Há a considerar duas situações distintas:

  1. Remessas de particular para particular e encomendas para consumo próprio sem fins comerciais:
  • a) Tratando-se de encomendas de pequena quantidade de produtos a utilizar por um particular e de valor comercial inferior a 200 €, o GPP não exige qualquer procedimento especial. A pessoa que importa pode desalfandegar a encomenda de imediato, desde que comprove que não ultrapassa a importância referida.
  • b) Quando o valor da encomenda for superior a 200 €, o particular ou o seu representante legal deverá enviar ao GPP o formulário constante do Anexo I da IC 39.
    Este formulário deve ser enviado para o fax n.º 213 866 650, devendo indicar também um contacto rápido (telemóvel, de preferência) bem como um endereço de email, se tiver.
    Juntamente com o formulário, devem ser enviadas também informações o mais detalhadas possível sobre os suplementos a desalfandegar, incluindo, obrigatoriamente, a lista de ingredientes dos mesmos.

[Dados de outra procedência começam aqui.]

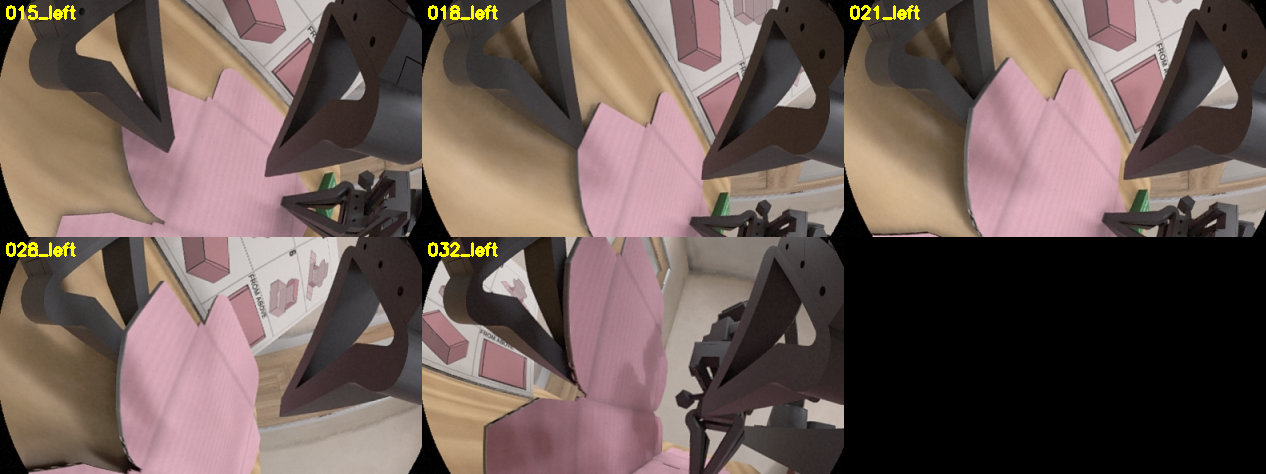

  • No caso de não haver resposta por parte do GPP nas 24 horas seguintes, o particular ou o seu representante legal pode dirigir-se à Alfândega e levantar a encomenda, apresentando o comprovativo de envio do Fax.
  1. Importações feitas por empresas para fins comerciais:
  • a) No caso de remessas/encomendas de valor comercial inferior a 2500€ o operador económico deve preencher o formulário constante do Anexo II e seguir o procedimento acima indicado na alínea b) do ponto 1.
  • b) No caso de remessas/encomendas de valor comercial igual ou superior a 2500€, o operador económico tem de contactar a respectiva DRAP/RA da área de entrada da remessa (ver ponto 3 da IC 39), com uma antecedência mínima de 48 horas de forma a fornecer todas as informações necessárias, nomeadamente cópia da factura e do título de transporte e de qualquer outro documento que comprove a composição (lista de ingredientes) dos produtos.

Nota: É proibida a importação de suplementos alimentares que contenham ingredientes não autorizados, como é o caso de Efedrina, Melatonina em teor igual ou superior a 2 mg, sais de lítio, extractos ou folhas de Stevia rebaudiana, Hoodia gordonii, entre outros. 

3 - É possível fazer a notificação de Suplementos Alimentares por mail?

O correio electrónico (mail) é a via privilegiada para notificar a introdução no mercado nacional de suplementos alimentares, e, a partir de 1 de Outubro de 2010, será obrigatória. Basta enviar um mail para suplementosGPP@gpp.pt com essa informação. Não existe um formulário para informar da intenção de colocação no mercado do(s) produto(s), mas encontra-se disponibilizado um modelo de texto que poderá ser utilizado.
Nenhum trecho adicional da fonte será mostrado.